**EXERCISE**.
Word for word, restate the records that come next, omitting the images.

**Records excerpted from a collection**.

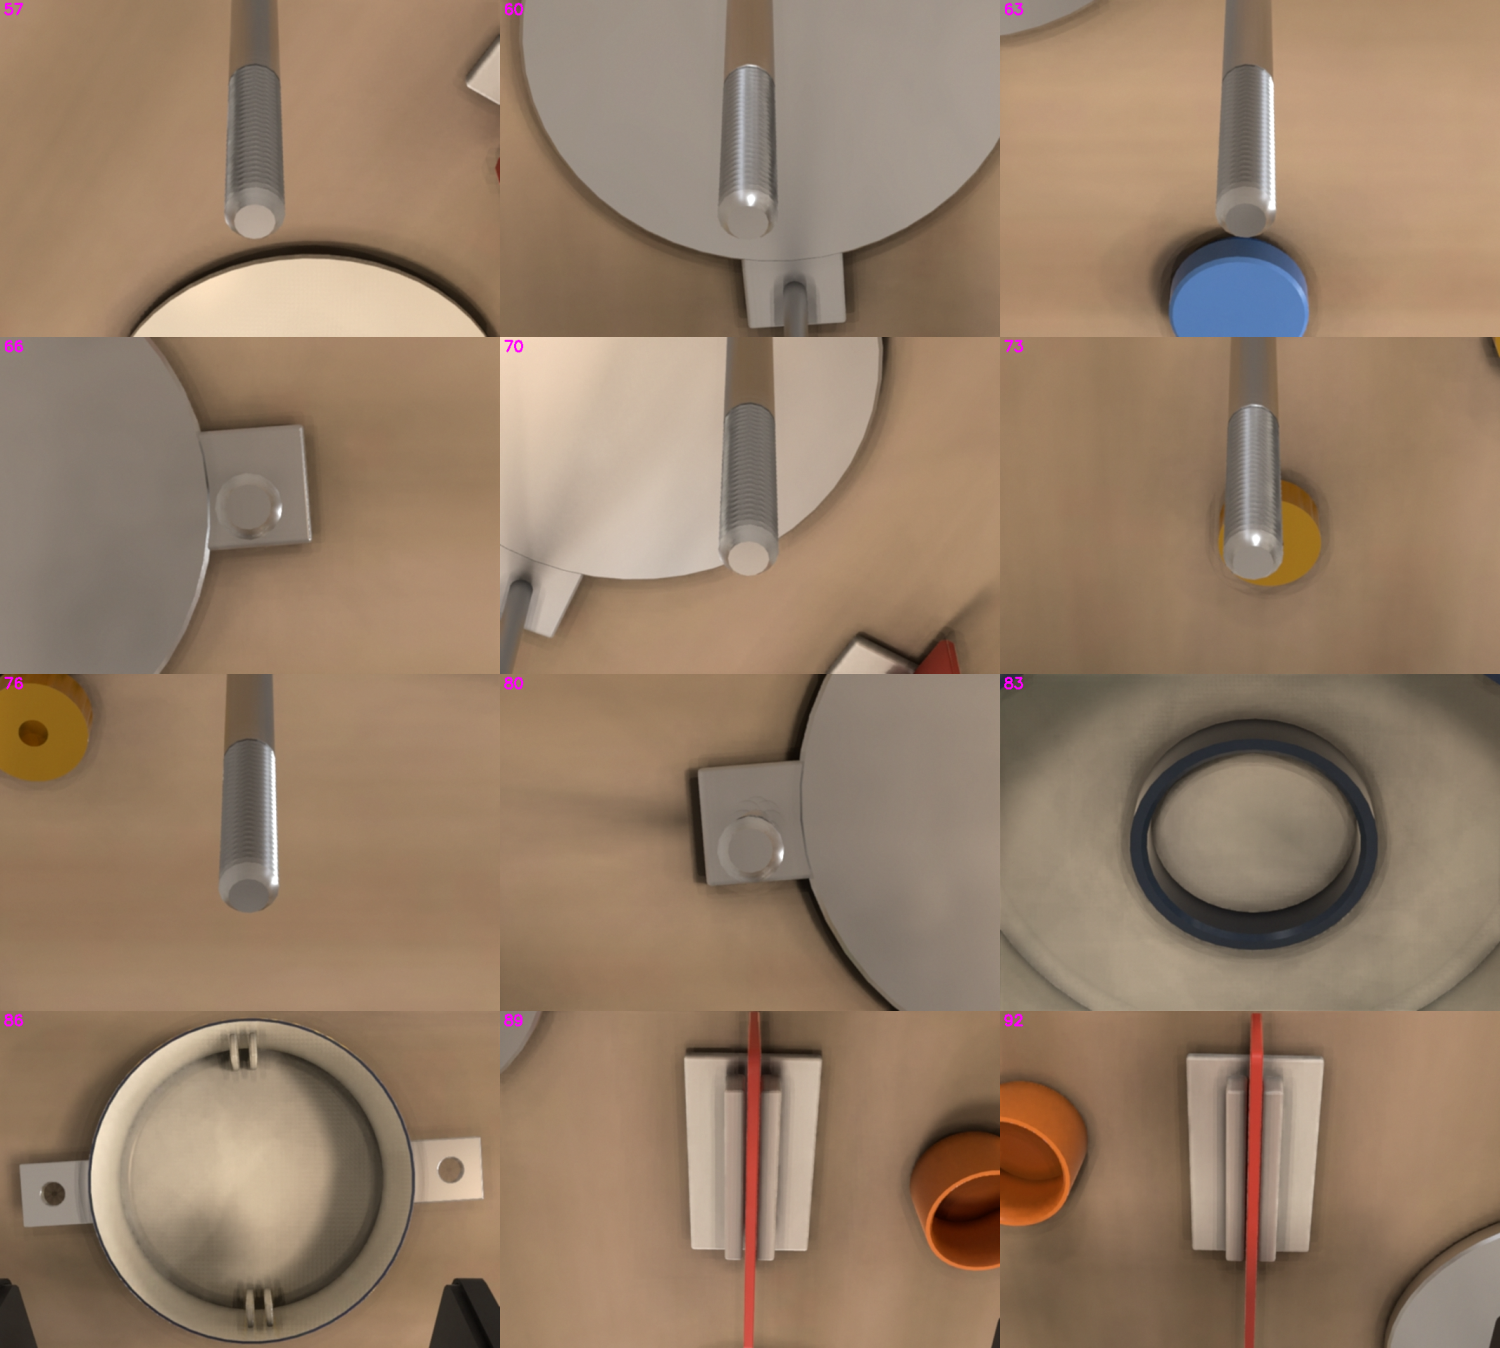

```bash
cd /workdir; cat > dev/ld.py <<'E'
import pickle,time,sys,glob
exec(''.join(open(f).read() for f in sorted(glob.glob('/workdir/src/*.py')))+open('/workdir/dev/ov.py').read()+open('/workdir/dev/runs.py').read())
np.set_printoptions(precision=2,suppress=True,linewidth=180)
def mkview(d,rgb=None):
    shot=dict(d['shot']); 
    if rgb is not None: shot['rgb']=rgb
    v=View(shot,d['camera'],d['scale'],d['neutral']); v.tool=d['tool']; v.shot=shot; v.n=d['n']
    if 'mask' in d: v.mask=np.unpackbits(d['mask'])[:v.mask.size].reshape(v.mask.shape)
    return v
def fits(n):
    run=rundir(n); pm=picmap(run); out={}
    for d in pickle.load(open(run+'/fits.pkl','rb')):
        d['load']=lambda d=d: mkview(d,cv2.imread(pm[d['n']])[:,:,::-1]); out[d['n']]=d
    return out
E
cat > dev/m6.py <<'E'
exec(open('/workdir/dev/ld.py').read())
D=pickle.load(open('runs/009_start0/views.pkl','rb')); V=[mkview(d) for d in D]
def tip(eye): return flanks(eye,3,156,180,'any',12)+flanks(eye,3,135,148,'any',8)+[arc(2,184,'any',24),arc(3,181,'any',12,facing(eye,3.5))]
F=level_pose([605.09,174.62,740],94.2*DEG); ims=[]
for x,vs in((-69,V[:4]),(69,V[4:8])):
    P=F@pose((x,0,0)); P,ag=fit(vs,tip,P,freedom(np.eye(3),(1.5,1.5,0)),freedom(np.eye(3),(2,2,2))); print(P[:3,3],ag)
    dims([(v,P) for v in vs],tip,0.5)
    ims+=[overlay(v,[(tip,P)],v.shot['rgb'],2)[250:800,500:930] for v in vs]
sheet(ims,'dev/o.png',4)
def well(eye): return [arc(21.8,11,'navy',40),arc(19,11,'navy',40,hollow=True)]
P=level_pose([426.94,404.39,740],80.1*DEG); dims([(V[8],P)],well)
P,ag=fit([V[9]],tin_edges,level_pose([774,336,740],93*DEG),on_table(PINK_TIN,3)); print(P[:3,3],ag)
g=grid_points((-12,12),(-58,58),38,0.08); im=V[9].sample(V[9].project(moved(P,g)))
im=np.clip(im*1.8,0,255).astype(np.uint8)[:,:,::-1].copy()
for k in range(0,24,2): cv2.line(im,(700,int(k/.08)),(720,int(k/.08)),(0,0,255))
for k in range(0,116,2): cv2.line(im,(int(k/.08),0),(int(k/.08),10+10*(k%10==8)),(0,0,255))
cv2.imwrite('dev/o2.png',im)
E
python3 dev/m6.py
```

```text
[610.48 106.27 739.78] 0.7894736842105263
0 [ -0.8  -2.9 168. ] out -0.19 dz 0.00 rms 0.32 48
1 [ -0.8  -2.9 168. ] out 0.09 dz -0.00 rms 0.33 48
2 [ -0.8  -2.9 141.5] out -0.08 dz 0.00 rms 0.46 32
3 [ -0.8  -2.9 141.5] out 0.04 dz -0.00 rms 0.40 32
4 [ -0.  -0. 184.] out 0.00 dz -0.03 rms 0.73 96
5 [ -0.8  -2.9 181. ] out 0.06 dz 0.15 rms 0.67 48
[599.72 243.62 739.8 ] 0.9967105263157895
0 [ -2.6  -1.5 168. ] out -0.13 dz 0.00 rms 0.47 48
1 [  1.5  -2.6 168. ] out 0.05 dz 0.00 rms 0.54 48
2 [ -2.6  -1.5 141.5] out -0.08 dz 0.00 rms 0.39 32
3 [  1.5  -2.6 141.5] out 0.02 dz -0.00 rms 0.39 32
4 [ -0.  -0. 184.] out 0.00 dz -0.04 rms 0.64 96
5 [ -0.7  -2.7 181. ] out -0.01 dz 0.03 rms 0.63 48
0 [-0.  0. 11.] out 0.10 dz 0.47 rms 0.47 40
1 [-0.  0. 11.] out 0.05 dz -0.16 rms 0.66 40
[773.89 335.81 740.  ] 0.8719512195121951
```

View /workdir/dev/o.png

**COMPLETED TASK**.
```bash
cd /workdir; cat > dev/ld.py <<'E'
import pickle,time,sys,glob
exec(''.join(open(f).read() for f in sorted(glob.glob('/workdir/src/*.py')))+open('/workdir/dev/ov.py').read()+open('/workdir/dev/runs.py').read())
np.set_printoptions(precision=2,suppress=True,linewidth=180)
def mkview(d,rgb=None):
    shot=dict(d['shot']); 
    if rgb is not None: shot['rgb']=rgb
    v=View(shot,d['camera'],d['scale'],d['neutral']); v.tool=d['tool']; v.shot=shot; v.n=d['n']
    if 'mask' in d: v.mask=np.unpackbits(d['mask'])[:v.mask.size].reshape(v.mask.shape)
    return v
def fits(n):
    run=rundir(n); pm=picmap(run); out={}
    for d in pickle.load(open(run+'/fits.pkl','rb')):
        d['load']=lambda d=d: mkview(d,cv2.imread(pm[d['n']])[:,:,::-1]); out[d['n']]=d
    return out
E
cat > dev/m6.py <<'E'
exec(open('/workdir/dev/ld.py').read())
D=pickle.load(open('runs/009_start0/views.pkl','rb')); V=[mkview(d) for d in D]
def tip(eye): return flanks(eye,3,156,180,'any',12)+flanks(eye,3,135,148,'any',8)+[arc(2,184,'any',24),arc(3,181,'any',12,facing(eye,3.5))]
F=level_pose([605.09,174.62,740],94.2*DEG); ims=[]
for x,vs in((-69,V[:4]),(69,V[4:8])):
    P=F@pose((x,0,0)); P,ag=fit(vs,tip,P,freedom(np.eye(3),(1.5,1.5,0)),freedom(np.eye(3),(2,2,2))); print(P[:3,3],ag)
    dims([(v,P) for v in vs],tip,0.5)
    ims+=[overlay(v,[(tip,P)],v.shot['rgb'],2)[250:800,500:930] for v in vs]
sheet(ims,'dev/o.png',4)
def well(eye): return [arc(21.8,11,'navy',40),arc(19,11,'navy',40,hollow=True)]
P=level_pose([426.94,404.39,740],80.1*DEG); dims([(V[8],P)],well)
P,ag=fit([V[9]],tin_edges,level_pose([774,336,740],93*DEG),on_table(PINK_TIN,3)); print(P[:3,3],ag)
g=grid_points((-12,12),(-58,58),38,0.08); im=V[9].sample(V[9].project(moved(P,g)))
im=np.clip(im*1.8,0,255).astype(np.uint8)[:,:,::-1].copy()
for k in range(0,24,2): cv2.line(im,(700,int(k/.08)),(720,int(k/.08)),(0,0,255))
for k in range(0,116,2): cv2.line(im,(int(k/.08),0),(int(k/.08),10+10*(k%10==8)),(0,0,255))
cv2.imwrite('dev/o2.png',im)
E
python3 dev/m6.py
```

```text
[610.48 106.27 739.78] 0.7894736842105263
0 [ -0.8  -2.9 168. ] out -0.19 dz 0.00 rms 0.32 48
1 [ -0.8  -2.9 168. ] out 0.09 dz -0.00 rms 0.33 48
2 [ -0.8  -2.9 141.5] out -0.08 dz 0.00 rms 0.46 32
3 [ -0.8  -2.9 141.5] out 0.04 dz -0.00 rms 0.40 32
4 [ -0.  -0. 184.] out 0.00 dz -0.03 rms 0.73 96
5 [ -0.8  -2.9 181. ] out 0.06 dz 0.15 rms 0.67 48
[599.72 243.62 739.8 ] 0.9967105263157895
0 [ -2.6  -1.5 168. ] out -0.13 dz 0.00 rms 0.47 48
1 [  1.5  -2.6 168. ] out 0.05 dz 0.00 rms 0.54 48
2 [ -2.6  -1.5 141.5] out -0.08 dz 0.00 rms 0.39 32
3 [  1.5  -2.6 141.5] out 0.02 dz -0.00 rms 0.39 32
4 [ -0.  -0. 184.] out 0.00 dz -0.04 rms 0.64 96
5 [ -0.7  -2.7 181. ] out -0.01 dz 0.03 rms 0.63 48
0 [-0.  0. 11.] out 0.10 dz 0.47 rms 0.47 40
1 [-0.  0. 11.] out 0.05 dz -0.16 rms 0.66 40
[773.89 335.81 740.  ] 0.8719512195121951
```

View /workdir/dev/o.png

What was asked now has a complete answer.